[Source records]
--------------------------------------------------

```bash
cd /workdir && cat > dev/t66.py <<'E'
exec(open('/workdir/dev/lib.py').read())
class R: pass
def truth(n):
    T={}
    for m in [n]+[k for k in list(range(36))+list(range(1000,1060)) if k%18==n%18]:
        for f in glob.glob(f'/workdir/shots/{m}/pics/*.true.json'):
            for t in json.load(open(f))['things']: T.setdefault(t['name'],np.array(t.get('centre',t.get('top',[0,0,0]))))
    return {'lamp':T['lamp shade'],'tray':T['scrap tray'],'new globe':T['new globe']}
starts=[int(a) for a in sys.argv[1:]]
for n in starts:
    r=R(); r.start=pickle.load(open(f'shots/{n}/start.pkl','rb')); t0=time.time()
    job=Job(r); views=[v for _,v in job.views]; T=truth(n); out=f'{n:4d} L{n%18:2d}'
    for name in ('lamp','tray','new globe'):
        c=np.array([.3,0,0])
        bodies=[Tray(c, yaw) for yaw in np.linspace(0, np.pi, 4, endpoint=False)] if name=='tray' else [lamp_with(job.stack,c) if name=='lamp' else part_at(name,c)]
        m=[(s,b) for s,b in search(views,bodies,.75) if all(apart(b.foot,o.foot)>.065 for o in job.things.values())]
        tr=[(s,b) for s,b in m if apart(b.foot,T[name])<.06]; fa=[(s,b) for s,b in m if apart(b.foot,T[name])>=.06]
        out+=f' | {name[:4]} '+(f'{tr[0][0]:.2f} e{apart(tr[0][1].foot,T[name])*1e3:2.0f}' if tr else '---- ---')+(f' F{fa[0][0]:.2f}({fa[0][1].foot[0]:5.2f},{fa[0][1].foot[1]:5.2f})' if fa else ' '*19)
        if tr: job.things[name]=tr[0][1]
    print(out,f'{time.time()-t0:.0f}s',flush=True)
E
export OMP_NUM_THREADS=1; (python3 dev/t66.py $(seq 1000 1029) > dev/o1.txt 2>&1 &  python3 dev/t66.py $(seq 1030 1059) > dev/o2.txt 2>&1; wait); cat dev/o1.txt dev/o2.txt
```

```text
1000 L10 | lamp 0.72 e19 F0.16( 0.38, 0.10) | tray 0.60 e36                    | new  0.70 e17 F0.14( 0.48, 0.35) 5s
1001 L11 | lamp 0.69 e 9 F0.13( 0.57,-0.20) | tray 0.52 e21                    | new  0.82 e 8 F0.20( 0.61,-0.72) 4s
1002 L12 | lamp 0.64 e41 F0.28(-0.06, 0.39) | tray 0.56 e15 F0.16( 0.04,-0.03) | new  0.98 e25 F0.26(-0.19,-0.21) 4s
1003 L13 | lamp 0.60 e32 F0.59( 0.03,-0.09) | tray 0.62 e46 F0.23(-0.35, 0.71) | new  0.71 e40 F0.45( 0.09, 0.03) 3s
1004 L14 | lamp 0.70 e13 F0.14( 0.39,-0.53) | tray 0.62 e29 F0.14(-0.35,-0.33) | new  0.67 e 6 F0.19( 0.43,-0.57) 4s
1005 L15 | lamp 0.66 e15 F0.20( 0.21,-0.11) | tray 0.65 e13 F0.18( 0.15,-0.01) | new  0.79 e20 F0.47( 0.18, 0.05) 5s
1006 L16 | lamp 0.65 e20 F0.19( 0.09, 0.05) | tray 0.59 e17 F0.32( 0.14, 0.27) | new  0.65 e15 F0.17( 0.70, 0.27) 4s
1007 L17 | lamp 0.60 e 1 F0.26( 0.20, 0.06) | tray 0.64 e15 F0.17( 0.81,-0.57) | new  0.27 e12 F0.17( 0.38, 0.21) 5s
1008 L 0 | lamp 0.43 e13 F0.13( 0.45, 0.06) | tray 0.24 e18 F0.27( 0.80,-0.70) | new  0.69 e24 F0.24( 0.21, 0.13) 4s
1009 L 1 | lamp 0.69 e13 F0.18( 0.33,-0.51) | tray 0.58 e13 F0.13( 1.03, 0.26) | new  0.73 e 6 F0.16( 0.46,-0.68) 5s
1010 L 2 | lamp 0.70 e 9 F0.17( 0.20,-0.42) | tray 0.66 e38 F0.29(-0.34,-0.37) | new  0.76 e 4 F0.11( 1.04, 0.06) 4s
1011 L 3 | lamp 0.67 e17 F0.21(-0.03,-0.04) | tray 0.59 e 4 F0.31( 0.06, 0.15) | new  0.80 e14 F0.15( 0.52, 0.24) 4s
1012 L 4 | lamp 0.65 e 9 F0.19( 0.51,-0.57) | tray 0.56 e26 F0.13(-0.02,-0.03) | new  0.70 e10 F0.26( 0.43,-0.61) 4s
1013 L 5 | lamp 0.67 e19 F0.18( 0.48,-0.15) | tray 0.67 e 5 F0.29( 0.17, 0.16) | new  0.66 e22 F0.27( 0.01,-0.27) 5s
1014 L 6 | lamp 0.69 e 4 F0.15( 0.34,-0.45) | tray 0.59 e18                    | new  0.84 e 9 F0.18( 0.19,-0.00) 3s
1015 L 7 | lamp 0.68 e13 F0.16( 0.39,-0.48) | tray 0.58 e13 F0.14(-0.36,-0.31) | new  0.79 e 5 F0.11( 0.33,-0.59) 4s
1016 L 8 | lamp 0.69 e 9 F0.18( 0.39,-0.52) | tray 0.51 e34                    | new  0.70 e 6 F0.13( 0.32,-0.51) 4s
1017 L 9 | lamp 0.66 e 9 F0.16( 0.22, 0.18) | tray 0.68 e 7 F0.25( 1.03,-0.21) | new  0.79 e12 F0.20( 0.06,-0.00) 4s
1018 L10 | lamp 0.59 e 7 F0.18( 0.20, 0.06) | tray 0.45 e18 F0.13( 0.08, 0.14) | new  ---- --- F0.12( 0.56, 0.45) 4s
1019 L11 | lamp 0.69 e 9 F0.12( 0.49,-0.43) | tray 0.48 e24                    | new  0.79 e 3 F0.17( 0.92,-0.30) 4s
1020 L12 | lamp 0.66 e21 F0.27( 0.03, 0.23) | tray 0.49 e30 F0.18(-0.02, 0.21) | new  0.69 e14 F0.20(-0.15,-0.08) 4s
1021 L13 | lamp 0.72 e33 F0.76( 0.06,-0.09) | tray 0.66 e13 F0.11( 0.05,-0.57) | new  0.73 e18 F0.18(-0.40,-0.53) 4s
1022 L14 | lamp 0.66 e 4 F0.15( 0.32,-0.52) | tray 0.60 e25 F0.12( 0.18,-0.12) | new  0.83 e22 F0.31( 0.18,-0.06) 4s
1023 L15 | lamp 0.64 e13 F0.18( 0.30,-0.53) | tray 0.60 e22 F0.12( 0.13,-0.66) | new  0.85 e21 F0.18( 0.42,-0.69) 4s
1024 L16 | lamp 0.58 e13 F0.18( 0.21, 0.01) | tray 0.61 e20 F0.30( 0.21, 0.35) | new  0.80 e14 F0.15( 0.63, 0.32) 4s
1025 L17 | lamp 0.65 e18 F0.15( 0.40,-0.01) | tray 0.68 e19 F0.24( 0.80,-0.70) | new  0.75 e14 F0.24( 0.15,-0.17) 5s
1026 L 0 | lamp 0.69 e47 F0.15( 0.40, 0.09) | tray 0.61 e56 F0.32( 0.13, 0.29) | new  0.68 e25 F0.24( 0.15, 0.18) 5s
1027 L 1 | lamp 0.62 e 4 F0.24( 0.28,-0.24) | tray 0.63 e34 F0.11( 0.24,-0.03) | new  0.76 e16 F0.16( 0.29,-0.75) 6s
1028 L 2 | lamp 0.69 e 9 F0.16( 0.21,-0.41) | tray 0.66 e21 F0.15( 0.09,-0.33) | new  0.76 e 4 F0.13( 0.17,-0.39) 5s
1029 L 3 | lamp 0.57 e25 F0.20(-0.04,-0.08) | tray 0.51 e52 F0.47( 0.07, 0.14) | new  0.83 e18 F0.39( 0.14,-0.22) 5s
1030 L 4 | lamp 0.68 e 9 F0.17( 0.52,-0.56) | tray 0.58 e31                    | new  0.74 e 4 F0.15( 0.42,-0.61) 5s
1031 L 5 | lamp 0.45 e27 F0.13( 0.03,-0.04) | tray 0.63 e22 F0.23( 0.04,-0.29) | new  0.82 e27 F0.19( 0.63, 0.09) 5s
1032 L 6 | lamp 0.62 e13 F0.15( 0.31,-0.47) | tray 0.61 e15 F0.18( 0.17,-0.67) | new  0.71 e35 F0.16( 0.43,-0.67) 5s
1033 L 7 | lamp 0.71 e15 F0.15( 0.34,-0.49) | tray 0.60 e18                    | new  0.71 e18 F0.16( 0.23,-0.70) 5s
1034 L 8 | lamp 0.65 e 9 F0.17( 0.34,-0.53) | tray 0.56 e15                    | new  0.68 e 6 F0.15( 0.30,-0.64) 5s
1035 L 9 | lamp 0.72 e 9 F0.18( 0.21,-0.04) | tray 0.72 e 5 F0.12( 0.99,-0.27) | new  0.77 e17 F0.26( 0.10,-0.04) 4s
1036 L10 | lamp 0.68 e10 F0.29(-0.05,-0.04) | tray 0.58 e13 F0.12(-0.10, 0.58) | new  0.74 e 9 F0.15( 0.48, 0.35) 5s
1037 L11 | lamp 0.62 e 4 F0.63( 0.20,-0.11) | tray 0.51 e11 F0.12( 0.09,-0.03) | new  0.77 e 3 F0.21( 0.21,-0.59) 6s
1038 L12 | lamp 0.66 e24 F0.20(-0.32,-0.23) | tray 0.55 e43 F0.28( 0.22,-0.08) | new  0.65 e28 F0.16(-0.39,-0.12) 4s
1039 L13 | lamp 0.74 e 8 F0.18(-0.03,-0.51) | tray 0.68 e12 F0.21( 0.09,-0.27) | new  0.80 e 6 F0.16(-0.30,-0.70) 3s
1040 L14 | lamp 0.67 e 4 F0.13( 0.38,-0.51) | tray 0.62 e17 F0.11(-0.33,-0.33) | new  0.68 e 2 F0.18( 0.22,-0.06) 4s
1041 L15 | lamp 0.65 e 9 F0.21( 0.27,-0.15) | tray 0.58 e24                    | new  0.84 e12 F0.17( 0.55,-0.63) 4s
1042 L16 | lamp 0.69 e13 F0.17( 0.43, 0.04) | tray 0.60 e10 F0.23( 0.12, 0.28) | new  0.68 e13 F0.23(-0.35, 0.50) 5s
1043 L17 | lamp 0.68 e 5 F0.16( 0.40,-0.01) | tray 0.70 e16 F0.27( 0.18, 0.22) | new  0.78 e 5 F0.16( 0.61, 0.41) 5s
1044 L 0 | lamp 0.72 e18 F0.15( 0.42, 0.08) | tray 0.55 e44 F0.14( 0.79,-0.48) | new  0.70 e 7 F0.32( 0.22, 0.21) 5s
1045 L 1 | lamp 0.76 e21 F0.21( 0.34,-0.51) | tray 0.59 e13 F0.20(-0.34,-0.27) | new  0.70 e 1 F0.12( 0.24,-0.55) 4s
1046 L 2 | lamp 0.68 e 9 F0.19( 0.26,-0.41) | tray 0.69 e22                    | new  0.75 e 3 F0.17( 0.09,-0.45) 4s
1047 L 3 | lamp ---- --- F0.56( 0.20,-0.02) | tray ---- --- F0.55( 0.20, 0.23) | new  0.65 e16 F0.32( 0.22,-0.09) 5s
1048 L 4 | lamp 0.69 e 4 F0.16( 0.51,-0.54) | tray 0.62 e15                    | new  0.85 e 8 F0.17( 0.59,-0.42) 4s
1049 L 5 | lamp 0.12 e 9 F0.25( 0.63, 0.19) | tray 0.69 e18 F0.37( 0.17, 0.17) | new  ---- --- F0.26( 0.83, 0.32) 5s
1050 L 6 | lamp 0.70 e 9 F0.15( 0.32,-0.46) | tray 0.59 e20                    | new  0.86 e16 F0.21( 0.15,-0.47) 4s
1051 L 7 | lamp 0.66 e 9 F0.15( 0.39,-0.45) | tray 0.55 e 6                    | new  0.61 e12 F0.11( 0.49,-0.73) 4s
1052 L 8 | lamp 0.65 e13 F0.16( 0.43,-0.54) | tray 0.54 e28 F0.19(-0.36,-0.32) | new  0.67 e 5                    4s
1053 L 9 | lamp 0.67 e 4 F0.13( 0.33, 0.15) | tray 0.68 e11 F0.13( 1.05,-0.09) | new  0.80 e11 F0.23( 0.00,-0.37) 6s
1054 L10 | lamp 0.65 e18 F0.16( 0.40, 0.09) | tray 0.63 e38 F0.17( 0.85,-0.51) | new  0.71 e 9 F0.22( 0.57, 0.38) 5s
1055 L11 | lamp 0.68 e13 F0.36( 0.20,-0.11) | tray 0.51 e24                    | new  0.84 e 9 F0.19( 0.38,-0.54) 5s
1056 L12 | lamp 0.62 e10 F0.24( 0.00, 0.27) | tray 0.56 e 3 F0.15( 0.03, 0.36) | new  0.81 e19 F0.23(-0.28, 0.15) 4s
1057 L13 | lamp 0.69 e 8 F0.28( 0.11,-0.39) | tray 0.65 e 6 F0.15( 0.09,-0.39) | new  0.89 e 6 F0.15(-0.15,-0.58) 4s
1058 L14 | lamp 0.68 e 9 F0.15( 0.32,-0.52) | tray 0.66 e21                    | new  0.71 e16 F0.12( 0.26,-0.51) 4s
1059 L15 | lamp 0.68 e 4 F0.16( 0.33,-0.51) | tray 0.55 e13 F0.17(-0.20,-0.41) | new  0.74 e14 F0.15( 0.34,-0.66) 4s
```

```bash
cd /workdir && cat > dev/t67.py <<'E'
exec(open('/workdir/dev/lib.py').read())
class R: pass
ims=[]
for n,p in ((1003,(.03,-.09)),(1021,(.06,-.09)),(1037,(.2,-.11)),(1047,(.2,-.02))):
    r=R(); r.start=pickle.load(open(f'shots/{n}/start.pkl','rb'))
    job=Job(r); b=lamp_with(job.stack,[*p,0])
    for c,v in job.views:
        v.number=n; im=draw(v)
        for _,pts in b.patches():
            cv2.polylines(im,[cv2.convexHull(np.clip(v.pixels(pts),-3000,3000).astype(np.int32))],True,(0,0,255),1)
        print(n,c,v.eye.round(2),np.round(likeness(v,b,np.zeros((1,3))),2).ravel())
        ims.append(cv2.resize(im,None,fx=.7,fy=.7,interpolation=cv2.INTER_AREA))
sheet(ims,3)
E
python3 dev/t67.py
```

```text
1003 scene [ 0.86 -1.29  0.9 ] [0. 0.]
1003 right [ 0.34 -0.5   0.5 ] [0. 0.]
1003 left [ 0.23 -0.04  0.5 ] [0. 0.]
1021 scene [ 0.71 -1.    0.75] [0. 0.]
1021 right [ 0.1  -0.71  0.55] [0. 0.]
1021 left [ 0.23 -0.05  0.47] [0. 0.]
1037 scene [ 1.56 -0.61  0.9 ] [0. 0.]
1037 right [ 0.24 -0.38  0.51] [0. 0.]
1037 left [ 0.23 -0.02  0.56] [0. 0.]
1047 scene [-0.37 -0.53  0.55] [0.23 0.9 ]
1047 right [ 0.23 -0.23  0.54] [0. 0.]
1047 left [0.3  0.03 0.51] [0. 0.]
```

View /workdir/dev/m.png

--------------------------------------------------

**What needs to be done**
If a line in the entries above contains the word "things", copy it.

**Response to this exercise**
            for t in json.load(open(f))['things']: T.setdefault(t['name'],np.array(t.get('centre',t.get('top',[0,0,0]))))
        m=[(s,b) for s,b in search(views,bodies,.75) if all(apart(b.foot,o.foot)>.065 for o in job.things.values())]
        if tr: job.things[name]=tr[0][1]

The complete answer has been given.